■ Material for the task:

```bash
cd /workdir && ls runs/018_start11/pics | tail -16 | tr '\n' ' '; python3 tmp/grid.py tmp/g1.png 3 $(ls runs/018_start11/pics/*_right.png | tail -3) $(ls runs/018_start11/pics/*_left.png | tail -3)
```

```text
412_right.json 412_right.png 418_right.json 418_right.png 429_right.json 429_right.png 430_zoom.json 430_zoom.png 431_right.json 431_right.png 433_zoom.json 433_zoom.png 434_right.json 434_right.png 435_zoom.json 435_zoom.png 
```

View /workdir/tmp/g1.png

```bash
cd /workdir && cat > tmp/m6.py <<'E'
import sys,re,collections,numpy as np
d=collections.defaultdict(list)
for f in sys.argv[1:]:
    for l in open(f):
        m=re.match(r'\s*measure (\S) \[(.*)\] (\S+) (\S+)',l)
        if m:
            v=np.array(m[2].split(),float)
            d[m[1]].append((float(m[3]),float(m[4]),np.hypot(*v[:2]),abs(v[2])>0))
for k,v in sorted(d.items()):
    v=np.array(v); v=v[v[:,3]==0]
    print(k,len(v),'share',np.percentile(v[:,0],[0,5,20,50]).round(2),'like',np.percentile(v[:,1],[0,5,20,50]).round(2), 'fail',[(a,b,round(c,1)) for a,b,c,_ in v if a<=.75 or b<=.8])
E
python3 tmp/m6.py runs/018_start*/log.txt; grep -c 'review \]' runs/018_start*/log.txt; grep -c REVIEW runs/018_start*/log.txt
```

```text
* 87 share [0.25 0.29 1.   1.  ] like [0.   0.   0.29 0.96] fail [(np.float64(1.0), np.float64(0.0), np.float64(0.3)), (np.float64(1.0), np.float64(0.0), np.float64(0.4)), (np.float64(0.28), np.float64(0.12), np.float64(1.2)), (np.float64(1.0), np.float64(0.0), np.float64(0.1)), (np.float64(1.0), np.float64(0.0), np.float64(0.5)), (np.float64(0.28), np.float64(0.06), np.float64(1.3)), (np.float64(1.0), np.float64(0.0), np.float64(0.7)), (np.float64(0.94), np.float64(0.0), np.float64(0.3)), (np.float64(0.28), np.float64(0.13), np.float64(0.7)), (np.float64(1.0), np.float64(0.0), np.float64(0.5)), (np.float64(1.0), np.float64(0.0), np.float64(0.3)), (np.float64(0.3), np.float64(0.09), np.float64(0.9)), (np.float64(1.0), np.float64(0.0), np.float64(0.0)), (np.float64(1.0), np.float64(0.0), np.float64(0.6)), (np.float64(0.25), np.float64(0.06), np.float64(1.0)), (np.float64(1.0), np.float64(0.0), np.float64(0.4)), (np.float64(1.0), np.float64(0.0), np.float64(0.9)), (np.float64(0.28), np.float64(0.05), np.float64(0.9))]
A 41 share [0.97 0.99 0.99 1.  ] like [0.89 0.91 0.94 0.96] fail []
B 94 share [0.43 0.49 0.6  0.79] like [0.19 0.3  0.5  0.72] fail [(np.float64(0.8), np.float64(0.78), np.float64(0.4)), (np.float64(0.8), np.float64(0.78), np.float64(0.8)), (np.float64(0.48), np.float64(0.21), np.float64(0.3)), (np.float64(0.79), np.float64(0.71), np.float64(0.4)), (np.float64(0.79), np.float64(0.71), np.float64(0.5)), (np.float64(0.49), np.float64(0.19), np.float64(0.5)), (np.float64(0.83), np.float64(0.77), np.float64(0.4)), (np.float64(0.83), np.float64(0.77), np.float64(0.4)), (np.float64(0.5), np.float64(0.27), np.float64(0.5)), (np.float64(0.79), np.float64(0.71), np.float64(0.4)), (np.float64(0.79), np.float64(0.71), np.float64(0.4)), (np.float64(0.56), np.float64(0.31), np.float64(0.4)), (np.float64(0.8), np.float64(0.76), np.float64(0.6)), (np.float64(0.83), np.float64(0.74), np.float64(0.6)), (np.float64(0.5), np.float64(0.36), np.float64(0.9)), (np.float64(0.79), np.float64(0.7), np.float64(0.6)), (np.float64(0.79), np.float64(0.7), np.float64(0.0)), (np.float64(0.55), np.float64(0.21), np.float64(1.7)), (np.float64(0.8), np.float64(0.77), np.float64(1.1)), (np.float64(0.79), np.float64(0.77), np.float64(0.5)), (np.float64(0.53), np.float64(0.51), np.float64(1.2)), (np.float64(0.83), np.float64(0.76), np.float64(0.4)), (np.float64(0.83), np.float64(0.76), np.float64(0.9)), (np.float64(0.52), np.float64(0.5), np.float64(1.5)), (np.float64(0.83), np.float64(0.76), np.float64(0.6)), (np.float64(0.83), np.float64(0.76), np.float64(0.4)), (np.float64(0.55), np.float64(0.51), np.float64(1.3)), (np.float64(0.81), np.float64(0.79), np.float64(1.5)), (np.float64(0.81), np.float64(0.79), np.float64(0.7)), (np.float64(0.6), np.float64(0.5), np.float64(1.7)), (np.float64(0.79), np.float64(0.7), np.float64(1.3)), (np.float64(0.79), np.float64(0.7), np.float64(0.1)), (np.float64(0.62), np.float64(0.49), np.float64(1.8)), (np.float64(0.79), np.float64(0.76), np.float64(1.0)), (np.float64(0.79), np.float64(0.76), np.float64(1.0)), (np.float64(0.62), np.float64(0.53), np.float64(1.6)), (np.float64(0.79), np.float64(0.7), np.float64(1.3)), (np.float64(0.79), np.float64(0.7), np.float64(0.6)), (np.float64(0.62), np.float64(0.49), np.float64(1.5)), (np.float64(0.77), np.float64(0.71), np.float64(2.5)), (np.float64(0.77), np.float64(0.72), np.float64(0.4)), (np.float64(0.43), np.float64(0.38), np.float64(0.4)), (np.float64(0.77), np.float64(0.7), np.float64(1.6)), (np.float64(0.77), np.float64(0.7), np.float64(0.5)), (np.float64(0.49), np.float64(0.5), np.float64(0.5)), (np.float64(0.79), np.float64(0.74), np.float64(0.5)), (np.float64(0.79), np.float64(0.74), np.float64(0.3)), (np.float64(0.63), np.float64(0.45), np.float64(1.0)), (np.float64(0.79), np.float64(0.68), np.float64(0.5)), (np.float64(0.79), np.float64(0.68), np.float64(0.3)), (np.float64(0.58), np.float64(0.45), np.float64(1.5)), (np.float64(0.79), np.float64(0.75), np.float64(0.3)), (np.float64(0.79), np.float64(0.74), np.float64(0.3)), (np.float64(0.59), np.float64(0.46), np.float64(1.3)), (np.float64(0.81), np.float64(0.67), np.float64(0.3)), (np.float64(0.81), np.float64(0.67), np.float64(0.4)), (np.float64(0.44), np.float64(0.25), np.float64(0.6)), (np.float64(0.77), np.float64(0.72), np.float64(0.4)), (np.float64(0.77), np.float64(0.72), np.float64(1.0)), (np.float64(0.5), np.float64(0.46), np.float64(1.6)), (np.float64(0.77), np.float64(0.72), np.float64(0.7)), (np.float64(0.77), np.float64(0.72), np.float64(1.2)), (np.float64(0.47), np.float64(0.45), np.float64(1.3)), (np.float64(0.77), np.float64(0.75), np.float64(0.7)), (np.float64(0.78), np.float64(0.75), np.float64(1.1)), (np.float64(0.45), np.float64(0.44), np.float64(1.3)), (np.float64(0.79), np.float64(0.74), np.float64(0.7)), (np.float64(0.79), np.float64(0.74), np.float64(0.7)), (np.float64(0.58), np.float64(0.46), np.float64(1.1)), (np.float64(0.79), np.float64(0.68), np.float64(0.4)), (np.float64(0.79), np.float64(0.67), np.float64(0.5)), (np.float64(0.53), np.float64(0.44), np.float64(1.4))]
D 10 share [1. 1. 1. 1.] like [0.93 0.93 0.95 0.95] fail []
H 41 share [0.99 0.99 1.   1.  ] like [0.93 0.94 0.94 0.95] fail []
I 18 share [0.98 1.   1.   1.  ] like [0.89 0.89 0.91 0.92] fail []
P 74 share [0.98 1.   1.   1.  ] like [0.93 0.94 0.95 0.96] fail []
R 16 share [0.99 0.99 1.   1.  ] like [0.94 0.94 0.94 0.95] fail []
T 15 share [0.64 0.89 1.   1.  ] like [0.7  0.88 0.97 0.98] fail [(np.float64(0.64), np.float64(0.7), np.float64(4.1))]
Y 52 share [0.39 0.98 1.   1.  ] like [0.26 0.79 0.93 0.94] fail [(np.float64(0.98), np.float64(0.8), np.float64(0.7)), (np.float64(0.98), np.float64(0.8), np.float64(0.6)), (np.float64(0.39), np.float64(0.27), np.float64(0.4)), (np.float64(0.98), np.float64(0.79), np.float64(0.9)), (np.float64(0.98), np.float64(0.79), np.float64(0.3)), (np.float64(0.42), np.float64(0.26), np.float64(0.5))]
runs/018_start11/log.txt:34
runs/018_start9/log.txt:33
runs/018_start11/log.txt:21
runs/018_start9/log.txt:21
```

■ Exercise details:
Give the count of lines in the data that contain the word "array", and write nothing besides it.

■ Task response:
2